Days later, and things moved slowly around the firehouse. It was weird, it was different. The plaque had been put up on the wall, the wall of all their fallen comrades. Their fallen heroes. The name glared at them. They didn't want to see it there. Her name didn't belong there. And yet there it was, plain as day. Plain as the day the world shook and fell out from under them. Now their lieutenant was in the burn unit over at Mercy, and the name was on the wall. Jimmy wandered over to the wall quietly. And looked. The name was written in black, against the gold it seemed to laugh at him. Laugh that his friend had been taken away too soon. He wanted to take it off. Take it off, throw it across the room, then out the window. And run over it with the engine a few times. Then a few more for good measure. But she would still be gone, and the name continued to stare back at him...the name...Alex Taylor.

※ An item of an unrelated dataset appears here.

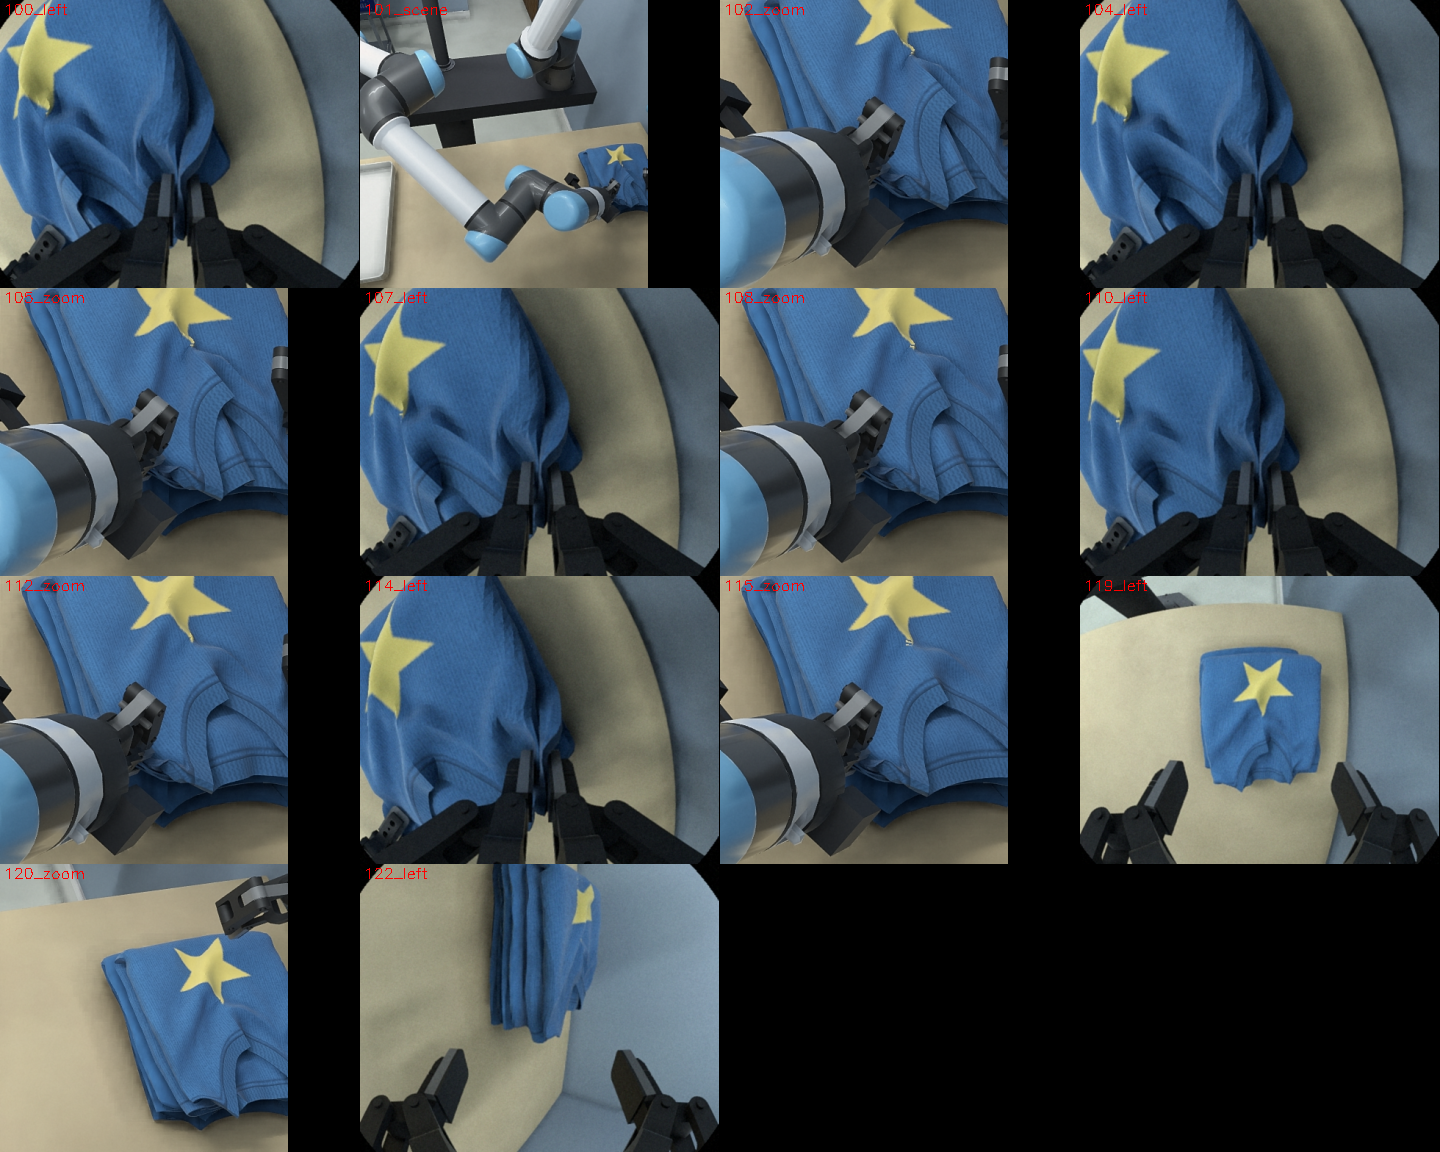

Liz had avoided Ty for a few days. But when he called one day in tears, she responded. His friend had been killed in the line of duty the day before. He had been fine the day before, he had thought. But the shock wore off when he awoke, and he broke down. He cried like a baby, like he hadn't before. Not even when his father died had he cried so hard, and that just made him feel guilty. So he called her, and he was at her apartment. They sat on her couch. Ty had slumped down, his head resting on her shoulder. Her arms were lazily draped around his shoulders, her cheek leant against the top of his head. Here they sat as he quietly talked about Alex. The pain that came with losing her so fast. The mistakes he had made with her. And Liz listened. She reassured him that he had done no wrong. That he couldn't stop it, he couldn't save her. That she wasn't mad at him. Then he asked the question she didn't want to hear. "You believe in Heaven, right? She's there?" Liz sighed and stood up. "I don't know, I just don't know Ty." "Well, there has to be. I mean, I've always believed, I've always thought that's where my dad is. I don't know, this makes me think about it more," Ty said. "I don't know Ty," Liz said again. "You don't believe?" Ty asked. "Think of it this way, Ty. I was brought up in a world far from Heaven. So how could there be a God if he allows this?" Ty was silent.